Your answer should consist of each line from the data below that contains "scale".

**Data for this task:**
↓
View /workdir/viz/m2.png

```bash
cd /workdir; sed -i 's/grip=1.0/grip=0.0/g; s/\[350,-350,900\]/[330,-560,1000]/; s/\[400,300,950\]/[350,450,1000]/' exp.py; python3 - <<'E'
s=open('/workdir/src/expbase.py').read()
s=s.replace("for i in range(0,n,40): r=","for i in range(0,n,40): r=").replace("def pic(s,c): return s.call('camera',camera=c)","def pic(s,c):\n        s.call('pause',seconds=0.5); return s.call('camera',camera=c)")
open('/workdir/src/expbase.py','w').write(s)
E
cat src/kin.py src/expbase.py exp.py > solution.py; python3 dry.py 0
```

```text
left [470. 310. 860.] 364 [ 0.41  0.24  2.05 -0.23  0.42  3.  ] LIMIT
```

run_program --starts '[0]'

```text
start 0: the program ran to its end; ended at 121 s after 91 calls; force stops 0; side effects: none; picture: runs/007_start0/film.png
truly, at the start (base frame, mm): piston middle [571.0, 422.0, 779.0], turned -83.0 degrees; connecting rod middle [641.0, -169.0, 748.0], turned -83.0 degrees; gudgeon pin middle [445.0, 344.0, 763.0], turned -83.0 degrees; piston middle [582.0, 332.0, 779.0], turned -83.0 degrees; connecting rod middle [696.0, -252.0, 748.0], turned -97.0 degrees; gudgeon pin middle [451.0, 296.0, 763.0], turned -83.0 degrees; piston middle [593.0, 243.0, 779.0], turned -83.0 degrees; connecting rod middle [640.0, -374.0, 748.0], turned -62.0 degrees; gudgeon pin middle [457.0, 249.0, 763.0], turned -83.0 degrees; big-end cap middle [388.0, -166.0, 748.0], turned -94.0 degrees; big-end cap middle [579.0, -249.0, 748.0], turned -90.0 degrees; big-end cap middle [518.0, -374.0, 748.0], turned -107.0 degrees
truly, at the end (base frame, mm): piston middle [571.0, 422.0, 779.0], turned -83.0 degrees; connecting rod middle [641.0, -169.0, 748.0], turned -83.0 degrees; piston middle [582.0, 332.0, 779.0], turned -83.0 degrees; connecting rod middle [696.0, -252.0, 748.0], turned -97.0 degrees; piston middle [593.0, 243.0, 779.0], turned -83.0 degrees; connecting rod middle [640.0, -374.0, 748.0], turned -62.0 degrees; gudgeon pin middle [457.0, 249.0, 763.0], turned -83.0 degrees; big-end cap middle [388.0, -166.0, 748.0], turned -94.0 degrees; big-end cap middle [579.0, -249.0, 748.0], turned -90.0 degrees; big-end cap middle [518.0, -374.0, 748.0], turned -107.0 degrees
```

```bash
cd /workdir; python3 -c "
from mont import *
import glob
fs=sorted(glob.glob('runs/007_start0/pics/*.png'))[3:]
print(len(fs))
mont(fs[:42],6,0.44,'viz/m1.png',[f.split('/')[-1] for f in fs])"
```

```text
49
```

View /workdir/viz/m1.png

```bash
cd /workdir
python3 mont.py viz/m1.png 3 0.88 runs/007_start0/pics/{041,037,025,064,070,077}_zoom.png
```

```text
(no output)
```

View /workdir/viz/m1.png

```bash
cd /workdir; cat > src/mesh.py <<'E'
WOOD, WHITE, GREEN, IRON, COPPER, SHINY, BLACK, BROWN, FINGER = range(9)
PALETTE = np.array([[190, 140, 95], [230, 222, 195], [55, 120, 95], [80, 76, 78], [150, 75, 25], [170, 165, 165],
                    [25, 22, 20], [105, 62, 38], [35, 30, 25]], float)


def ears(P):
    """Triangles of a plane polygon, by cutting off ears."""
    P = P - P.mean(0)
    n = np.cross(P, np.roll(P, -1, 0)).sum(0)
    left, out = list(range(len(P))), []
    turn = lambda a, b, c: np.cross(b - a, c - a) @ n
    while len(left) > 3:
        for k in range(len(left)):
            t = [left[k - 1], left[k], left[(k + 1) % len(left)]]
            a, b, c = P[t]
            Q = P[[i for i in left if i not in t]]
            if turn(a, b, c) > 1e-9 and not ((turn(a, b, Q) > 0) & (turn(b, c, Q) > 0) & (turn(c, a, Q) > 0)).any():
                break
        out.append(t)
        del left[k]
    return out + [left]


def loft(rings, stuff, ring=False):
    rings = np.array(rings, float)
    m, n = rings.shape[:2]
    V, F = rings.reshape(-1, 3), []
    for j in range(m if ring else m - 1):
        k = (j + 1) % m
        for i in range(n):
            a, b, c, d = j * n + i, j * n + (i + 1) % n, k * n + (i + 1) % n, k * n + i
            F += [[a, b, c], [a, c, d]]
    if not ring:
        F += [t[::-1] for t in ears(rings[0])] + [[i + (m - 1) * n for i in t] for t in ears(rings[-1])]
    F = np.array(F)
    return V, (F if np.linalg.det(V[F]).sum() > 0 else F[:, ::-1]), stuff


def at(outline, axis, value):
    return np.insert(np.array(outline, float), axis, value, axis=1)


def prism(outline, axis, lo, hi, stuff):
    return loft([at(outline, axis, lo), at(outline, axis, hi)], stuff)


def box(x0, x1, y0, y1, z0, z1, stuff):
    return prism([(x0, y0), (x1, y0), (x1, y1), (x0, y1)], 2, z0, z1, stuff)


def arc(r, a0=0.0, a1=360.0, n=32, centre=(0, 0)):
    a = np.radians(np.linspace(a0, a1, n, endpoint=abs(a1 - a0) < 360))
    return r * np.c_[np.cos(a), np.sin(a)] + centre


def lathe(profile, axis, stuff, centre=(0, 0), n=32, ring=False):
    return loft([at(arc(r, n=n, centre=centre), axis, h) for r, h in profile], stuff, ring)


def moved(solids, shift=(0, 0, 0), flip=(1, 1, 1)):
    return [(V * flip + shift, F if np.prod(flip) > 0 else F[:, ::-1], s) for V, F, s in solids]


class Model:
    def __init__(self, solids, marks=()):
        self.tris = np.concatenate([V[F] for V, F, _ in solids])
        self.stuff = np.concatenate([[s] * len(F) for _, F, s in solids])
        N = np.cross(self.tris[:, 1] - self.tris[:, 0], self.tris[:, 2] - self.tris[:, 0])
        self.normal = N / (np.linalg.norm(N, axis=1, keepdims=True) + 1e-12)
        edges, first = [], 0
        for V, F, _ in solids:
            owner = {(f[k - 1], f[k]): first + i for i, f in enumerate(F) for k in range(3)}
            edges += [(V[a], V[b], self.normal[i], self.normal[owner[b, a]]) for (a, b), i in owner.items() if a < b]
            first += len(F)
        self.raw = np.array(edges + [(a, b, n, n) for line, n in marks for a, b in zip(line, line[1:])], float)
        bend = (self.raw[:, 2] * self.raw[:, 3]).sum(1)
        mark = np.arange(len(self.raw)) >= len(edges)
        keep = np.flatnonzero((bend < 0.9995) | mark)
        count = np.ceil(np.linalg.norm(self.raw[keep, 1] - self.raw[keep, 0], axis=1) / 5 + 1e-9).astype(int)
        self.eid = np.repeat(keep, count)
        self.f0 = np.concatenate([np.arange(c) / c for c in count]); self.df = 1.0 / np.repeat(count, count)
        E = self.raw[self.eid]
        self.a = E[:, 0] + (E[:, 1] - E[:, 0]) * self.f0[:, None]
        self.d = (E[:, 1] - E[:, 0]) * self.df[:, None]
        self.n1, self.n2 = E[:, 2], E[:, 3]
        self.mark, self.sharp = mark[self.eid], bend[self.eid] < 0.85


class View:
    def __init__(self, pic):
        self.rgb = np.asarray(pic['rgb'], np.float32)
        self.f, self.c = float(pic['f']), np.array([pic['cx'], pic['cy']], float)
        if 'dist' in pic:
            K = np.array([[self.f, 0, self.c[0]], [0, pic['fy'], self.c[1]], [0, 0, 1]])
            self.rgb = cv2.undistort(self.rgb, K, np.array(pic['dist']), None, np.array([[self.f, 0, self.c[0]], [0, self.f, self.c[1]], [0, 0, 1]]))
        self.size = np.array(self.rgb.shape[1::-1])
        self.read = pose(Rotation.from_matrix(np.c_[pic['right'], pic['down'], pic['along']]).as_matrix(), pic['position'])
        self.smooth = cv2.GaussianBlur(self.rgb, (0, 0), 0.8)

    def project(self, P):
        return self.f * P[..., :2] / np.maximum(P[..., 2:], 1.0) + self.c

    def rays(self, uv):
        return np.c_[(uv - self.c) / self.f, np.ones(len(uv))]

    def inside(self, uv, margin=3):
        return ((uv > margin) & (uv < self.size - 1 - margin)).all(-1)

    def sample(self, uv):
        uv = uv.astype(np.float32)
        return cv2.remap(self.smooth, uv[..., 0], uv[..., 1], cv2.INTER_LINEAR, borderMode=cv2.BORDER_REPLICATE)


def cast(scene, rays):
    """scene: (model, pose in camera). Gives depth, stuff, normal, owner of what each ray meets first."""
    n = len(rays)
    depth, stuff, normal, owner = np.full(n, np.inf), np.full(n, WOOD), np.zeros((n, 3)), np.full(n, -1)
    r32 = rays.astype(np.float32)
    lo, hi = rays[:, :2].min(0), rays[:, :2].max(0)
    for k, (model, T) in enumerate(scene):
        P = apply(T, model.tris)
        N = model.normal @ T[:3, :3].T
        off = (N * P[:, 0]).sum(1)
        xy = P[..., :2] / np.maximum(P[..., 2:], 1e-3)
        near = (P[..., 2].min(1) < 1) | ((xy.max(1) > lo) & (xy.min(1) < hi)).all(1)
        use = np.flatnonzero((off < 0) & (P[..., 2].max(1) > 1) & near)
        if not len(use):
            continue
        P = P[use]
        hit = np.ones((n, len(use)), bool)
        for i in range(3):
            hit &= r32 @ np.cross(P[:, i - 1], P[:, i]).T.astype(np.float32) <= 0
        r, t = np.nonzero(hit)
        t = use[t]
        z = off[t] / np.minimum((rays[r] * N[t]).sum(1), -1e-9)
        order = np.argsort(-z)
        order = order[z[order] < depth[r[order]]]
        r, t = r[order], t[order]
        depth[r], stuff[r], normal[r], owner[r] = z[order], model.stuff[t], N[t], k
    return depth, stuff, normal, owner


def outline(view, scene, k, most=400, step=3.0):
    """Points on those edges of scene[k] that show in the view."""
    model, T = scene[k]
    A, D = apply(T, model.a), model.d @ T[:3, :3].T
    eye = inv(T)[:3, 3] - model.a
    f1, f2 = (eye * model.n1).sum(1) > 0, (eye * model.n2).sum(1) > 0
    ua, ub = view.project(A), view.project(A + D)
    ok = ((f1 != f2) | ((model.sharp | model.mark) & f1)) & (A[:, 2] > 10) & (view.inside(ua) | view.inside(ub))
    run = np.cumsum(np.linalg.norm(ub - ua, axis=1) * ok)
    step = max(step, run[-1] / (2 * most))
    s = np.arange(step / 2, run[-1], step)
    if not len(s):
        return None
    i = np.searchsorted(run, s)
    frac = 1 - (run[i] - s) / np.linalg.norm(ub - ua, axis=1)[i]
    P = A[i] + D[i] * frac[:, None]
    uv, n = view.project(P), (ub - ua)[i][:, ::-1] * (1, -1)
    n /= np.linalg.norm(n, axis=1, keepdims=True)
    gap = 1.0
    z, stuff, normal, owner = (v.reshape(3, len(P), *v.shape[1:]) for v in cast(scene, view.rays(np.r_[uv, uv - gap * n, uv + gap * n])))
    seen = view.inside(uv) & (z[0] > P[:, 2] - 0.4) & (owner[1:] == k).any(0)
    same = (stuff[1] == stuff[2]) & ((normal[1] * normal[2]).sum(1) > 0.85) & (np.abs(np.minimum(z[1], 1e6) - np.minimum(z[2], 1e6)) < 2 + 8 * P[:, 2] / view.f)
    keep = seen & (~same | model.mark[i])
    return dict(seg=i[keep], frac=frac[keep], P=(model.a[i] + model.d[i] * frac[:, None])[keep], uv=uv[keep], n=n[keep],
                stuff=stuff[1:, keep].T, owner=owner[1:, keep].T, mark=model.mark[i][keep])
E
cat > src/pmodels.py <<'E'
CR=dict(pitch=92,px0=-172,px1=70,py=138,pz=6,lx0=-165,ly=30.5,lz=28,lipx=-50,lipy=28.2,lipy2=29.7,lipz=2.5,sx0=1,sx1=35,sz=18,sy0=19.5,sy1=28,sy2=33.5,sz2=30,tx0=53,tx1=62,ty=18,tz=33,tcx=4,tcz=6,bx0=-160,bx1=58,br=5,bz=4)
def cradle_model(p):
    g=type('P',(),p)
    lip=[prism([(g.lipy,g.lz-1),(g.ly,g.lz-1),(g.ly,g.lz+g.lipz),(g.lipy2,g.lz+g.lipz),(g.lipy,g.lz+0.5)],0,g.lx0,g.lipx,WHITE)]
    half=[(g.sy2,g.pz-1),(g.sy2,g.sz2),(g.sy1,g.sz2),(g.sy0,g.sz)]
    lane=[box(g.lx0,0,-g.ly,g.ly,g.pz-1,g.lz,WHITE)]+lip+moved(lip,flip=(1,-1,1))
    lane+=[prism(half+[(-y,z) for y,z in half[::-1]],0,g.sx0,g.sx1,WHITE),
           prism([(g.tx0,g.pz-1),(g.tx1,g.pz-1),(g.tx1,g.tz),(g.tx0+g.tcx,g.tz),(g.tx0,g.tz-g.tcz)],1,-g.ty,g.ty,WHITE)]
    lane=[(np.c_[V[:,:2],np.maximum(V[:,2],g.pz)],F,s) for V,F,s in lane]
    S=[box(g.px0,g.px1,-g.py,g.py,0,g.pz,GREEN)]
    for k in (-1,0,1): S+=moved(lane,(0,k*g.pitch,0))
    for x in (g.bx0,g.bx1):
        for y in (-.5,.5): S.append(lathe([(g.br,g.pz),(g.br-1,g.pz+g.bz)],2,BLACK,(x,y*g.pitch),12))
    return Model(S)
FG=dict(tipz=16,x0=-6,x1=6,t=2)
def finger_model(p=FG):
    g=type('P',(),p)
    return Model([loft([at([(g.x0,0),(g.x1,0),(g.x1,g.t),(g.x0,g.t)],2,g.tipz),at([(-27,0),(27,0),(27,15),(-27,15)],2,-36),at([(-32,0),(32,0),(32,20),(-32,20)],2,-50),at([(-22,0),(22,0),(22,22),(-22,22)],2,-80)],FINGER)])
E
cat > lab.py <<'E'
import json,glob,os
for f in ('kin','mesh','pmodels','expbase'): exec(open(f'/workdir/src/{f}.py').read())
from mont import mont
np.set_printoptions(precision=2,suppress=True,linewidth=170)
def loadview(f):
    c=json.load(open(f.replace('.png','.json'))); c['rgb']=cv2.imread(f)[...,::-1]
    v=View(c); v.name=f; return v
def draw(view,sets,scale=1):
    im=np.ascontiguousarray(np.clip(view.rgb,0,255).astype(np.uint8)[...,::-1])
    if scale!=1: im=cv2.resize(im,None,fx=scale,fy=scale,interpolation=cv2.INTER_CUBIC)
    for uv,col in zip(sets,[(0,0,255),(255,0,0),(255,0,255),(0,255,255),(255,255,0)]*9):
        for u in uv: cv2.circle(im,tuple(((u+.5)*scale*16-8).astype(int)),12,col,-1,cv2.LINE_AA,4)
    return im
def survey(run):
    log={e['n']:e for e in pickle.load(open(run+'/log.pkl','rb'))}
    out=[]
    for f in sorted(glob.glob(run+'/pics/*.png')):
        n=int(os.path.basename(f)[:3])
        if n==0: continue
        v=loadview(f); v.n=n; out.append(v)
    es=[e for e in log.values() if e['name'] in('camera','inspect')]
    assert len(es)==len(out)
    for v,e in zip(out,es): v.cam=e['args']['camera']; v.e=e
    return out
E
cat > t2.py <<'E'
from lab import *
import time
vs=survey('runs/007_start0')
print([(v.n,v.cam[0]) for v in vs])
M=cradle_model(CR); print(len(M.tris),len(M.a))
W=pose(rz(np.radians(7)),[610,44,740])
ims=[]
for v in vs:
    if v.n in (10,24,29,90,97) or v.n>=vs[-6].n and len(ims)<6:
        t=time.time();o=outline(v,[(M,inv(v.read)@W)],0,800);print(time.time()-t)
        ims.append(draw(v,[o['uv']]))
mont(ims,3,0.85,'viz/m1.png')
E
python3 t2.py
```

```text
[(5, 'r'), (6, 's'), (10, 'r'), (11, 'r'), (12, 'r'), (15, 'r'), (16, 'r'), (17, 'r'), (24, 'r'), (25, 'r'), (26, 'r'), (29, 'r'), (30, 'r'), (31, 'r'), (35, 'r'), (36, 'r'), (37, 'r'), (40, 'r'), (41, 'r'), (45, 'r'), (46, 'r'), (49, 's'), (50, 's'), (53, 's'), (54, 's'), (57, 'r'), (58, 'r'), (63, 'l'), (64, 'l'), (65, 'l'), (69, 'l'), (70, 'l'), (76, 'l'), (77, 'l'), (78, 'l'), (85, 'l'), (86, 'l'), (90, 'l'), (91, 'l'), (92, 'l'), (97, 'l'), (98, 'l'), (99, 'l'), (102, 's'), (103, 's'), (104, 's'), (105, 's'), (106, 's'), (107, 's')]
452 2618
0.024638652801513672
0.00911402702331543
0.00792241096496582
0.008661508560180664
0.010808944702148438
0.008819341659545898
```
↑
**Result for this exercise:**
def draw(view,sets,scale=1):
    if scale!=1: im=cv2.resize(im,None,fx=scale,fy=scale,interpolation=cv2.INTER_CUBIC)
        for u in uv: cv2.circle(im,tuple(((u+.5)*scale*16-8).astype(int)),12,col,-1,cv2.LINE_AA,4)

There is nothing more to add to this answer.